Diante do dilema de tirar ou não tirar a foto falsa do Rafael, os militares cumpririam ordens, os advogados analisariam se isso interessava a causa do seu cliente, os políticos tratariam de tirar proveito, os publicitários avaliariam a possibilidade de associar tal problema a uma campanha publicitária ou ainda como poderiam se promover com isso e os jornalistas hesitariam.

Não é pouco.

Blumentritt: decepção com a posição de Deus

Ter consciência de que há um lado certo e de que se está rigorosamente nele é muito, mas muito complicado. Nos momentos que se seguiram a invasão aliada na Normandia, em 6 de junho de 1944, o general Gunther Blumentritt, ordenança do marechal Von Runsteadt, comandante das tropas de ocupação, entrou em desespero quando soube que Hitler dormia e que ninguém tinha coragem de acordá-lo. “As vezes eu me pergunto de que lado Deus está”.
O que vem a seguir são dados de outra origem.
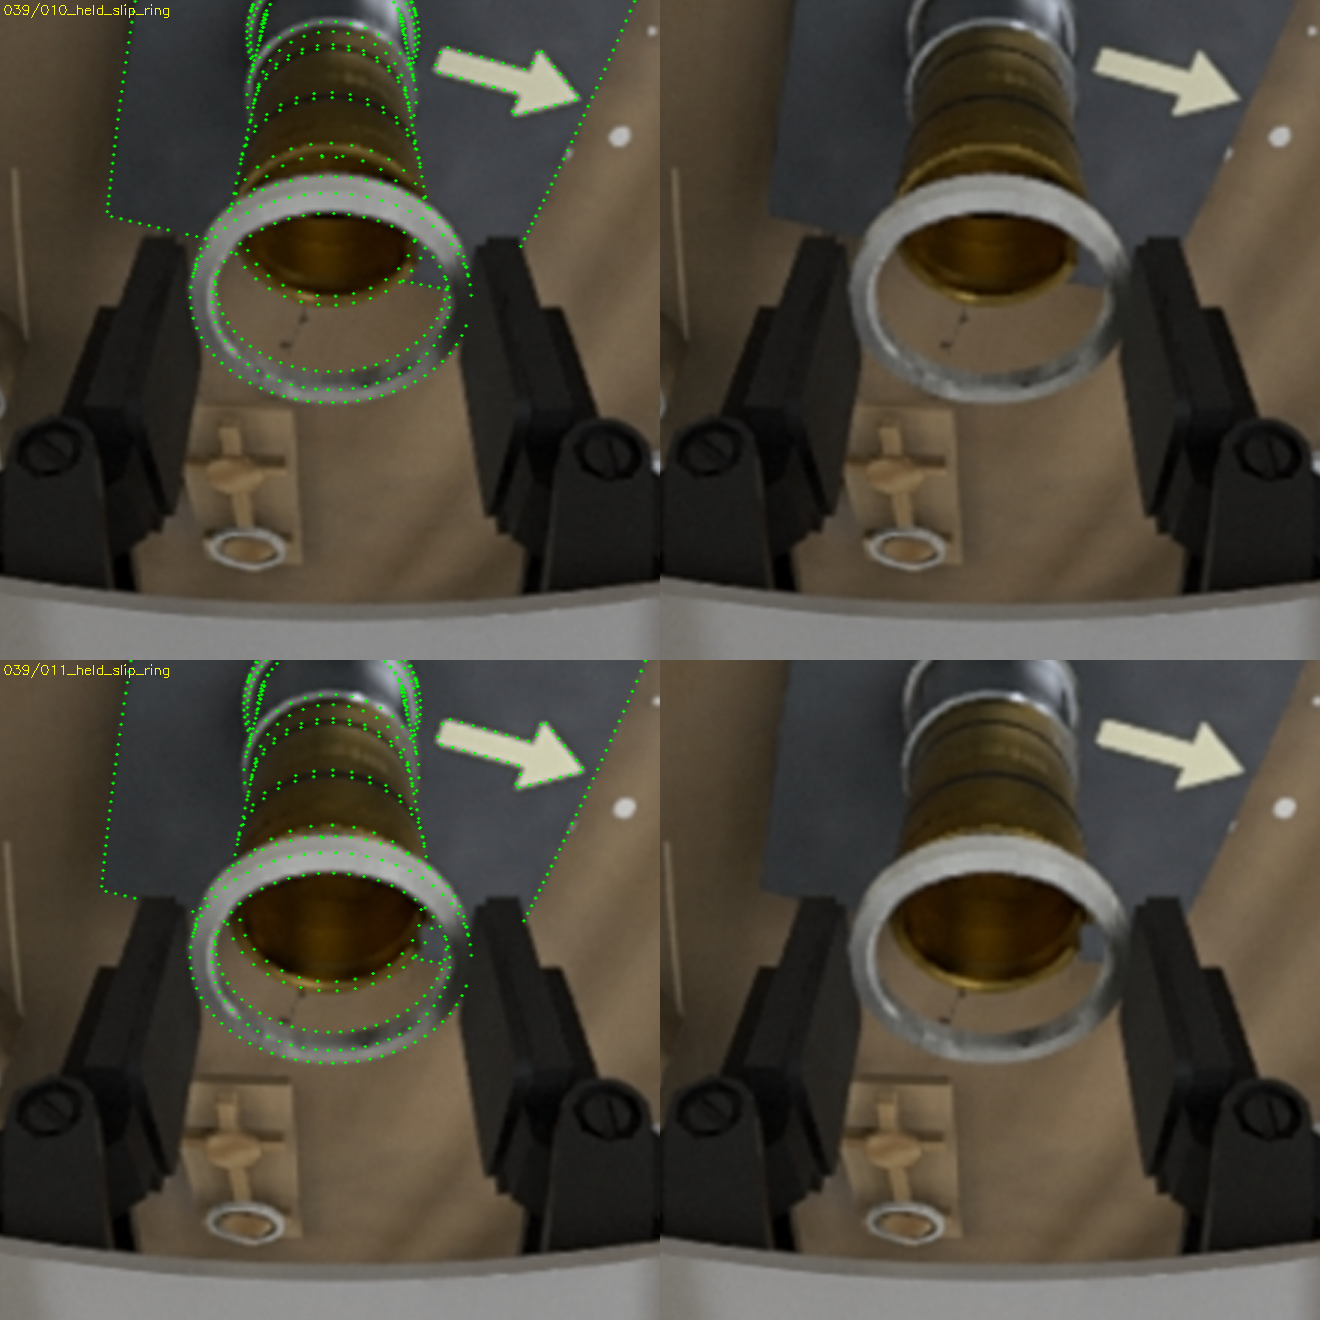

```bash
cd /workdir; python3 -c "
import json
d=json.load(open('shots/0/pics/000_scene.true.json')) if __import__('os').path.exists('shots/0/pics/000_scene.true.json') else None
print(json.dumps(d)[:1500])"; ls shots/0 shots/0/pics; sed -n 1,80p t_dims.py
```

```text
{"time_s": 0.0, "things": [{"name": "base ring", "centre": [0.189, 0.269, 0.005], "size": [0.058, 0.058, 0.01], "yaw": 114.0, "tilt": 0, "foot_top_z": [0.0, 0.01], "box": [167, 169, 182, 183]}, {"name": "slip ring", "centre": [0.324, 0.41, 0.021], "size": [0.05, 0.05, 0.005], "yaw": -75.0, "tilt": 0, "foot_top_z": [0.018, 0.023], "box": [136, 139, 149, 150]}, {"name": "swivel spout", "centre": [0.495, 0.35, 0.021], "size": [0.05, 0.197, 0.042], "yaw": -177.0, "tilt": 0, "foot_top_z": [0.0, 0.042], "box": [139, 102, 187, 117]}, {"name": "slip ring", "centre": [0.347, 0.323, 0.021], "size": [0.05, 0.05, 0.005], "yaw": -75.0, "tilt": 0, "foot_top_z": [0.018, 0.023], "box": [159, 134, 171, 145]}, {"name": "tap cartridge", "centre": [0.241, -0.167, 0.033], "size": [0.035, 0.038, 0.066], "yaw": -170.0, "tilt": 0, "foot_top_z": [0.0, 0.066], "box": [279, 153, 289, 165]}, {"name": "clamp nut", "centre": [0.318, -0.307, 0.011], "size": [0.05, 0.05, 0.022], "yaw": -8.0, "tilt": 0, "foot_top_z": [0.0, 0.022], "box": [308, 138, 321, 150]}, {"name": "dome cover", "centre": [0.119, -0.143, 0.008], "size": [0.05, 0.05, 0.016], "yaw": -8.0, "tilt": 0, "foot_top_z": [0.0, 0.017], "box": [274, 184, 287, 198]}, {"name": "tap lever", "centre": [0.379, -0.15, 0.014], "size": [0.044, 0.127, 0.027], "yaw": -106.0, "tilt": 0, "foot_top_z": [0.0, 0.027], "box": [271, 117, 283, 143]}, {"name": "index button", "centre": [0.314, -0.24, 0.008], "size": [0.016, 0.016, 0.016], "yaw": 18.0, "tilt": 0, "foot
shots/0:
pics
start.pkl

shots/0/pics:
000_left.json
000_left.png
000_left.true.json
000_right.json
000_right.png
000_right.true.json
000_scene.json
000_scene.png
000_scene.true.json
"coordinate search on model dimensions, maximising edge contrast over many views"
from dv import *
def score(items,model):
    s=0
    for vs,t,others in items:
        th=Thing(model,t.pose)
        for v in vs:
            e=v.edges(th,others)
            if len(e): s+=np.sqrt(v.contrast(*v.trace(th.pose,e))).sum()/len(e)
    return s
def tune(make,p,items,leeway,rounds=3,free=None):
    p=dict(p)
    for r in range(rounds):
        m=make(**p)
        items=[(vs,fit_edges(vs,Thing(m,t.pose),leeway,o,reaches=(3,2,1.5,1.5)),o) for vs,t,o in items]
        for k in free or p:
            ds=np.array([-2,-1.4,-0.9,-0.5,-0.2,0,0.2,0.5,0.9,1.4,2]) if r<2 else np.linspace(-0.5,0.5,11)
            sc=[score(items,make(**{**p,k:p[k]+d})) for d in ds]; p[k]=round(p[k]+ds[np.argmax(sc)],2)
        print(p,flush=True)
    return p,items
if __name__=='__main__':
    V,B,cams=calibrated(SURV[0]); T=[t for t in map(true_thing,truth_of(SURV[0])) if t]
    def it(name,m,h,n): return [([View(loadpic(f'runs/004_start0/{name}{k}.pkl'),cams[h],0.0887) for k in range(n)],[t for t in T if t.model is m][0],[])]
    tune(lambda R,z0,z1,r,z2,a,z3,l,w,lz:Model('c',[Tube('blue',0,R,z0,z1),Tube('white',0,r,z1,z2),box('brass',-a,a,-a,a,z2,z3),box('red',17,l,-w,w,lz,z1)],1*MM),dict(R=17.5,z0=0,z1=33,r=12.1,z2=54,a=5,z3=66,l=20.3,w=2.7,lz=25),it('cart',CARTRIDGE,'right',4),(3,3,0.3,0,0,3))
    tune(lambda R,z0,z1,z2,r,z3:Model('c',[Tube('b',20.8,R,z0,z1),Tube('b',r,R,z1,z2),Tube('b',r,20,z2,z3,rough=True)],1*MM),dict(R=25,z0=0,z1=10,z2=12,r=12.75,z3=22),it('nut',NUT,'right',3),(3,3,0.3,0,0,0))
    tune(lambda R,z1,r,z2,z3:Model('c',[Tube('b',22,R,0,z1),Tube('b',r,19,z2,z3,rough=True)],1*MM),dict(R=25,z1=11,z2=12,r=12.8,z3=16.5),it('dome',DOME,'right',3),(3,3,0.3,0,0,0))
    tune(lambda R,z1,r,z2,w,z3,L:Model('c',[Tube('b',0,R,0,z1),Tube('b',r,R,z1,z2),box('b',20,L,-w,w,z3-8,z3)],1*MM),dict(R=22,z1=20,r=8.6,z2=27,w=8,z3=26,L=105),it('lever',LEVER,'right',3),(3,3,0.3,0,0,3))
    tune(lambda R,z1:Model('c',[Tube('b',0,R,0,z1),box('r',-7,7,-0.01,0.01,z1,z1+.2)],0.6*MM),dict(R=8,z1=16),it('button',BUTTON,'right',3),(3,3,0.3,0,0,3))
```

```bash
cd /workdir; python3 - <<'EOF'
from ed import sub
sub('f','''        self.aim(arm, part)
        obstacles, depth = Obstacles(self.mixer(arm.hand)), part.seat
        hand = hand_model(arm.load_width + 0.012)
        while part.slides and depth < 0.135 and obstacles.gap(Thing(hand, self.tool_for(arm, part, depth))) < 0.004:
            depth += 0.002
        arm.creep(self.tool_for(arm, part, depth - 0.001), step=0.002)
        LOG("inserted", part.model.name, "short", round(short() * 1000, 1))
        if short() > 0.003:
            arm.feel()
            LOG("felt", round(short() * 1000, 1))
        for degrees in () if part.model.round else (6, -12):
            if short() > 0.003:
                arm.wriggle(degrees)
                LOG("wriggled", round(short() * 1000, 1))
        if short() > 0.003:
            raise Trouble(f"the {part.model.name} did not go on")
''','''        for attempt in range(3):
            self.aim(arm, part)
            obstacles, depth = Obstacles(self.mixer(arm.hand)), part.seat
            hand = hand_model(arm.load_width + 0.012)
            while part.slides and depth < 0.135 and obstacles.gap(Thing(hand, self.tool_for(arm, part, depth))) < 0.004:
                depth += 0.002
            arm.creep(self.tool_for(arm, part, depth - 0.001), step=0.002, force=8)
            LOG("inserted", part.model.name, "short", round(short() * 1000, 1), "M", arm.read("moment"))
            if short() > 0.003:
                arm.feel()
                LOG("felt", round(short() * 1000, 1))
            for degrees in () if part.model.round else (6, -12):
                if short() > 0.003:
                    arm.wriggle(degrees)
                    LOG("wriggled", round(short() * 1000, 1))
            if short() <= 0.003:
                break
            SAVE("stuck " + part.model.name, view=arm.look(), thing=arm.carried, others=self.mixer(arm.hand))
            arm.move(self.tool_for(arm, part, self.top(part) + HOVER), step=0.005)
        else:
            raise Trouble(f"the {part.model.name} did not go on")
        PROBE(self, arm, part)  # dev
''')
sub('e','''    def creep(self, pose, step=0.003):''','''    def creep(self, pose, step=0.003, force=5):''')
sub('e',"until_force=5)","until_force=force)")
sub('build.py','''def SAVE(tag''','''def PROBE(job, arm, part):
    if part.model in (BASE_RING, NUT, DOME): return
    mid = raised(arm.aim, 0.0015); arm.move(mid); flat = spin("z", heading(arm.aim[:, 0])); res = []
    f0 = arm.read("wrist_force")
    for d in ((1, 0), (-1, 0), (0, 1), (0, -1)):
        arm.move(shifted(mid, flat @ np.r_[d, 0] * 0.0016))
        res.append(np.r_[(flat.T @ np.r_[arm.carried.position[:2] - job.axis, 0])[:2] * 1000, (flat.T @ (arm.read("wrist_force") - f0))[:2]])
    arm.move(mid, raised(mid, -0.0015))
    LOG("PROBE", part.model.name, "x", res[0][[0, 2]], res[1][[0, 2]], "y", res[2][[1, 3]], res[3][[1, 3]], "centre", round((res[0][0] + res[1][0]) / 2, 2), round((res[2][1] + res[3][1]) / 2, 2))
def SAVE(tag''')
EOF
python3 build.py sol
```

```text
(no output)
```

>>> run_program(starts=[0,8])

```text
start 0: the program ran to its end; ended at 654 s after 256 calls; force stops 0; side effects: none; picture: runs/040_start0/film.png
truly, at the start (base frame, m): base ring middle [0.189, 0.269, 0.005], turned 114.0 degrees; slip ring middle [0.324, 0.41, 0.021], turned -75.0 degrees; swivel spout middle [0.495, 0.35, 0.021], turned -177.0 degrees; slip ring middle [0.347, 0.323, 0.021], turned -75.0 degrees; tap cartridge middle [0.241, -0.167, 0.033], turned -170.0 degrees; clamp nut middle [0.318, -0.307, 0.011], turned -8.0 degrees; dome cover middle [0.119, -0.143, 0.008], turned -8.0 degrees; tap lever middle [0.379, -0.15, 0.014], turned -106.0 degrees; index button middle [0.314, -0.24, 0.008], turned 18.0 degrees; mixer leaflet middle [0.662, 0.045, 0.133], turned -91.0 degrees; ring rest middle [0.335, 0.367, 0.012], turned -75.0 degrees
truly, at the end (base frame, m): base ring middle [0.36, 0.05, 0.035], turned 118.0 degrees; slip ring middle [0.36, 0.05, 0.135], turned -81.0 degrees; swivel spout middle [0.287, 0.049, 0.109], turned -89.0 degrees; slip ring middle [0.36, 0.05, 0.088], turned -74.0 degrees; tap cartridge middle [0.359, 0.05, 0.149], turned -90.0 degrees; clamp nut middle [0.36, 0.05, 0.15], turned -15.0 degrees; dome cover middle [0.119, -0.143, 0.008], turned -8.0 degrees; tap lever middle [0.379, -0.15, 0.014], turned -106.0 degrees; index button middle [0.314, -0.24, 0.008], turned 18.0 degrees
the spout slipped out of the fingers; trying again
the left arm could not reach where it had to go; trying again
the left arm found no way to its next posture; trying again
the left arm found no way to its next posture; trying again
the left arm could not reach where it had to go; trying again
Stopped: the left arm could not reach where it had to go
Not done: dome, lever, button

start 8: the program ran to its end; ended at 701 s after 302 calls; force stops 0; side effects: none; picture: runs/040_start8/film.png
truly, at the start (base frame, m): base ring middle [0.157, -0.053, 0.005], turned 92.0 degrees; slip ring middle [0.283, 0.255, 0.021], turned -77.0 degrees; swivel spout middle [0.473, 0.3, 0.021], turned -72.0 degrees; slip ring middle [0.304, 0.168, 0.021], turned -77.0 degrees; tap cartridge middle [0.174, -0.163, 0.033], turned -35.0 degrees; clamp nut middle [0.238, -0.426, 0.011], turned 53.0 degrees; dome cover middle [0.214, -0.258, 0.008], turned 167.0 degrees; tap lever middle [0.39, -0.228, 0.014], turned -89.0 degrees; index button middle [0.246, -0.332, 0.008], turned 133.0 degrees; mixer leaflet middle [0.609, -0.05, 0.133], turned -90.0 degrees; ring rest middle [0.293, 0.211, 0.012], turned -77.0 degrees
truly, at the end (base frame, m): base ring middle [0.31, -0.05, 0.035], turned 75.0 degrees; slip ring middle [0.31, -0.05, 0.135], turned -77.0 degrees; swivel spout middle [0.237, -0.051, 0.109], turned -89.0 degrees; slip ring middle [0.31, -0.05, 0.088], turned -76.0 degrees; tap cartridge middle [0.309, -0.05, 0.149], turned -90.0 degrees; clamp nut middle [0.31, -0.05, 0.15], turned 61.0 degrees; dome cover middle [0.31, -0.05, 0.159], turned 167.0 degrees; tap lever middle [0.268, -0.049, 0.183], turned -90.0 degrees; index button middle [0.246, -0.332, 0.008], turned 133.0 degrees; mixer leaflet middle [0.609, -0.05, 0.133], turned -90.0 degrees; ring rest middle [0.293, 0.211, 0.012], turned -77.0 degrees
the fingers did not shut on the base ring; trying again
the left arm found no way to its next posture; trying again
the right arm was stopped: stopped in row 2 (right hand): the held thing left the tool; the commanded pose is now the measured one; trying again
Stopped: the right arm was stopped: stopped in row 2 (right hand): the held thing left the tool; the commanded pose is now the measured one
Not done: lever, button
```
A história mostraria mais tarde que, certamente, não estava do lado dos alemães. Blumentritt era um general da Wermacht, acreditava que os alemães haviam recebido de Deus a missão divina de dominar o mundo. Provavelmente sofreu muito ao descobrir que as coisas não eram bem assim e acabou no tribunal de Nuremberg.

Exigir de um repórter que ele saiba de pronto de que lado Deus está, o tempo todo, é exigir demais.

Enfim, eu tiraria a foto do Rafael, não tenho dúvidas disso. Mas, passaria o resto da vida diante da dúvida se, afinal, havia tomado a atitude certa.